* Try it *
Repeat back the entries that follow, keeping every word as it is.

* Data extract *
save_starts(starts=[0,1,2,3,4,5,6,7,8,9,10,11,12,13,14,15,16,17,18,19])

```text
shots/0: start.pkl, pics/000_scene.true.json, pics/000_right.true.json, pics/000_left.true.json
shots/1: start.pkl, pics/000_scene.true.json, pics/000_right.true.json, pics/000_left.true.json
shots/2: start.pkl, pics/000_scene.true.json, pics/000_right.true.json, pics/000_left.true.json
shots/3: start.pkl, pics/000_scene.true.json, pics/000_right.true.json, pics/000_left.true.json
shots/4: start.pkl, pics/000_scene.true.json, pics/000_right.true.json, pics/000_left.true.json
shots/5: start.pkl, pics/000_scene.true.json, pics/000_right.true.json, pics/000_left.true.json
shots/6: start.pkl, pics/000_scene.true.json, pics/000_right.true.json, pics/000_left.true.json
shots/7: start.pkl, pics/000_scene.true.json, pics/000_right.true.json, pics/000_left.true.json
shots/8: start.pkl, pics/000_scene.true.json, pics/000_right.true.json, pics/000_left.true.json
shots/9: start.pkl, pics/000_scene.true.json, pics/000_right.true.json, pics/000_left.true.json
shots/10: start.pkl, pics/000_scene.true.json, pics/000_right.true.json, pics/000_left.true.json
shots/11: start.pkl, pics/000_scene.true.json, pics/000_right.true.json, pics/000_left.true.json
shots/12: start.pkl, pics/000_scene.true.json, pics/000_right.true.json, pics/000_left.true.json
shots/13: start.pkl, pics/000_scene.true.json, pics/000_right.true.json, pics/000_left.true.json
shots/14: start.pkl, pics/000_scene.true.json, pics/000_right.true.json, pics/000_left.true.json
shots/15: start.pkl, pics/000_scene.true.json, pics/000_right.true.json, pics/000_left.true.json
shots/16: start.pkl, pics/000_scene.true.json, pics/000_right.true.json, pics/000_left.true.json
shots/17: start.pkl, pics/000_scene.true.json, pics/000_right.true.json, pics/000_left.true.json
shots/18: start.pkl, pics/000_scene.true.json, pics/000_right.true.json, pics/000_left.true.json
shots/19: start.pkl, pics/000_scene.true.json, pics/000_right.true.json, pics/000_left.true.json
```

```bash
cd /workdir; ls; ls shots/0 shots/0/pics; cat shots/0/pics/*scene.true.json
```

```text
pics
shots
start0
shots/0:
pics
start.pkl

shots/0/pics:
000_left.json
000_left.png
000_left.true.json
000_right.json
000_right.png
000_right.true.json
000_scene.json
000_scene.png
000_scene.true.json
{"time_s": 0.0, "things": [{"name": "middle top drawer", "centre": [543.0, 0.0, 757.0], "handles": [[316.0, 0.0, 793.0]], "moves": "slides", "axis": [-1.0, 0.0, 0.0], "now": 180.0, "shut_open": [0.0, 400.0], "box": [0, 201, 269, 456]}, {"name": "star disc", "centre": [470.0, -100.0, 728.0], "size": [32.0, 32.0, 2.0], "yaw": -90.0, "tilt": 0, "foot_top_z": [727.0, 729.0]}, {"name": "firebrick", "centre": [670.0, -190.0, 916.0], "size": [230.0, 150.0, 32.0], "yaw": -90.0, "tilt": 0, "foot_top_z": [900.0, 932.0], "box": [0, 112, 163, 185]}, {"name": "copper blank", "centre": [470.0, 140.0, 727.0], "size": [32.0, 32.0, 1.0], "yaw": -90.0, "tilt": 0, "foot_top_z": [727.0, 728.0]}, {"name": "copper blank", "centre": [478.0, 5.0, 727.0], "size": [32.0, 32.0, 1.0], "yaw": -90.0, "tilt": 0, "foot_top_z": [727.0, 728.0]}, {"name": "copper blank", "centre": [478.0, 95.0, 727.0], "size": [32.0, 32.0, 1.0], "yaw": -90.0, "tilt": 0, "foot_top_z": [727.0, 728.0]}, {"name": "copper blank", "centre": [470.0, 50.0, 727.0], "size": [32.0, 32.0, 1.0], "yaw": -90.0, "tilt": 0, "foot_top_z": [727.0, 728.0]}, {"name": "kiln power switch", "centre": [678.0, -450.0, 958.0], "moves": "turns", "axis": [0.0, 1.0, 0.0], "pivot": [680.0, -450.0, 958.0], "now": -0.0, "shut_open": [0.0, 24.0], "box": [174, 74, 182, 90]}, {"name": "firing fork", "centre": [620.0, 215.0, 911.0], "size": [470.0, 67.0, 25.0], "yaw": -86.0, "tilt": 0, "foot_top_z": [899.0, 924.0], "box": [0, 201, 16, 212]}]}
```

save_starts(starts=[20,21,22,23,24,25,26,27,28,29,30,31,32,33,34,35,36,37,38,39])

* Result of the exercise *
save_starts(starts=[0,1,2,3,4,5,6,7,8,9,10,11,12,13,14,15,16,17,18,19])

```text
shots/0: start.pkl, pics/000_scene.true.json, pics/000_right.true.json, pics/000_left.true.json
shots/1: start.pkl, pics/000_scene.true.json, pics/000_right.true.json, pics/000_left.true.json
shots/2: start.pkl, pics/000_scene.true.json, pics/000_right.true.json, pics/000_left.true.json
shots/3: start.pkl, pics/000_scene.true.json, pics/000_right.true.json, pics/000_left.true.json
shots/4: start.pkl, pics/000_scene.true.json, pics/000_right.true.json, pics/000_left.true.json
shots/5: start.pkl, pics/000_scene.true.json, pics/000_right.true.json, pics/000_left.true.json
shots/6: start.pkl, pics/000_scene.true.json, pics/000_right.true.json, pics/000_left.true.json
shots/7: start.pkl, pics/000_scene.true.json, pics/000_right.true.json, pics/000_left.true.json
shots/8: start.pkl, pics/000_scene.true.json, pics/000_right.true.json, pics/000_left.true.json
shots/9: start.pkl, pics/000_scene.true.json, pics/000_right.true.json, pics/000_left.true.json
shots/10: start.pkl, pics/000_scene.true.json, pics/000_right.true.json, pics/000_left.true.json
shots/11: start.pkl, pics/000_scene.true.json, pics/000_right.true.json, pics/000_left.true.json
shots/12: start.pkl, pics/000_scene.true.json, pics/000_right.true.json, pics/000_left.true.json
shots/13: start.pkl, pics/000_scene.true.json, pics/000_right.true.json, pics/000_left.true.json
shots/14: start.pkl, pics/000_scene.true.json, pics/000_right.true.json, pics/000_left.true.json
shots/15: start.pkl, pics/000_scene.true.json, pics/000_right.true.json, pics/000_left.true.json
shots/16: start.pkl, pics/000_scene.true.json, pics/000_right.true.json, pics/000_left.true.json
shots/17: start.pkl, pics/000_scene.true.json, pics/000_right.true.json, pics/000_left.true.json
shots/18: start.pkl, pics/000_scene.true.json, pics/000_right.true.json, pics/000_left.true.json
shots/19: start.pkl, pics/000_scene.true.json, pics/000_right.true.json, pics/000_left.true.json
```

```bash
cd /workdir; ls; ls shots/0 shots/0/pics; cat shots/0/pics/*scene.true.json
```

```text
pics
shots
start0
shots/0:
pics
start.pkl

shots/0/pics:
000_left.json
000_left.png
000_left.true.json
000_right.json
000_right.png
000_right.true.json
000_scene.json
000_scene.png
000_scene.true.json
{"time_s": 0.0, "things": [{"name": "middle top drawer", "centre": [543.0, 0.0, 757.0], "handles": [[316.0, 0.0, 793.0]], "moves": "slides", "axis": [-1.0, 0.0, 0.0], "now": 180.0, "shut_open": [0.0, 400.0], "box": [0, 201, 269, 456]}, {"name": "star disc", "centre": [470.0, -100.0, 728.0], "size": [32.0, 32.0, 2.0], "yaw": -90.0, "tilt": 0, "foot_top_z": [727.0, 729.0]}, {"name": "firebrick", "centre": [670.0, -190.0, 916.0], "size": [230.0, 150.0, 32.0], "yaw": -90.0, "tilt": 0, "foot_top_z": [900.0, 932.0], "box": [0, 112, 163, 185]}, {"name": "copper blank", "centre": [470.0, 140.0, 727.0], "size": [32.0, 32.0, 1.0], "yaw": -90.0, "tilt": 0, "foot_top_z": [727.0, 728.0]}, {"name": "copper blank", "centre": [478.0, 5.0, 727.0], "size": [32.0, 32.0, 1.0], "yaw": -90.0, "tilt": 0, "foot_top_z": [727.0, 728.0]}, {"name": "copper blank", "centre": [478.0, 95.0, 727.0], "size": [32.0, 32.0, 1.0], "yaw": -90.0, "tilt": 0, "foot_top_z": [727.0, 728.0]}, {"name": "copper blank", "centre": [470.0, 50.0, 727.0], "size": [32.0, 32.0, 1.0], "yaw": -90.0, "tilt": 0, "foot_top_z": [727.0, 728.0]}, {"name": "kiln power switch", "centre": [678.0, -450.0, 958.0], "moves": "turns", "axis": [0.0, 1.0, 0.0], "pivot": [680.0, -450.0, 958.0], "now": -0.0, "shut_open": [0.0, 24.0], "box": [174, 74, 182, 90]}, {"name": "firing fork", "centre": [620.0, 215.0, 911.0], "size": [470.0, 67.0, 25.0], "yaw": -86.0, "tilt": 0, "foot_top_z": [899.0, 924.0], "box": [0, 201, 16, 212]}]}
```

save_starts(starts=[20,21,22,23,24,25,26,27,28,29,30,31,32,33,34,35,36,37,38,39])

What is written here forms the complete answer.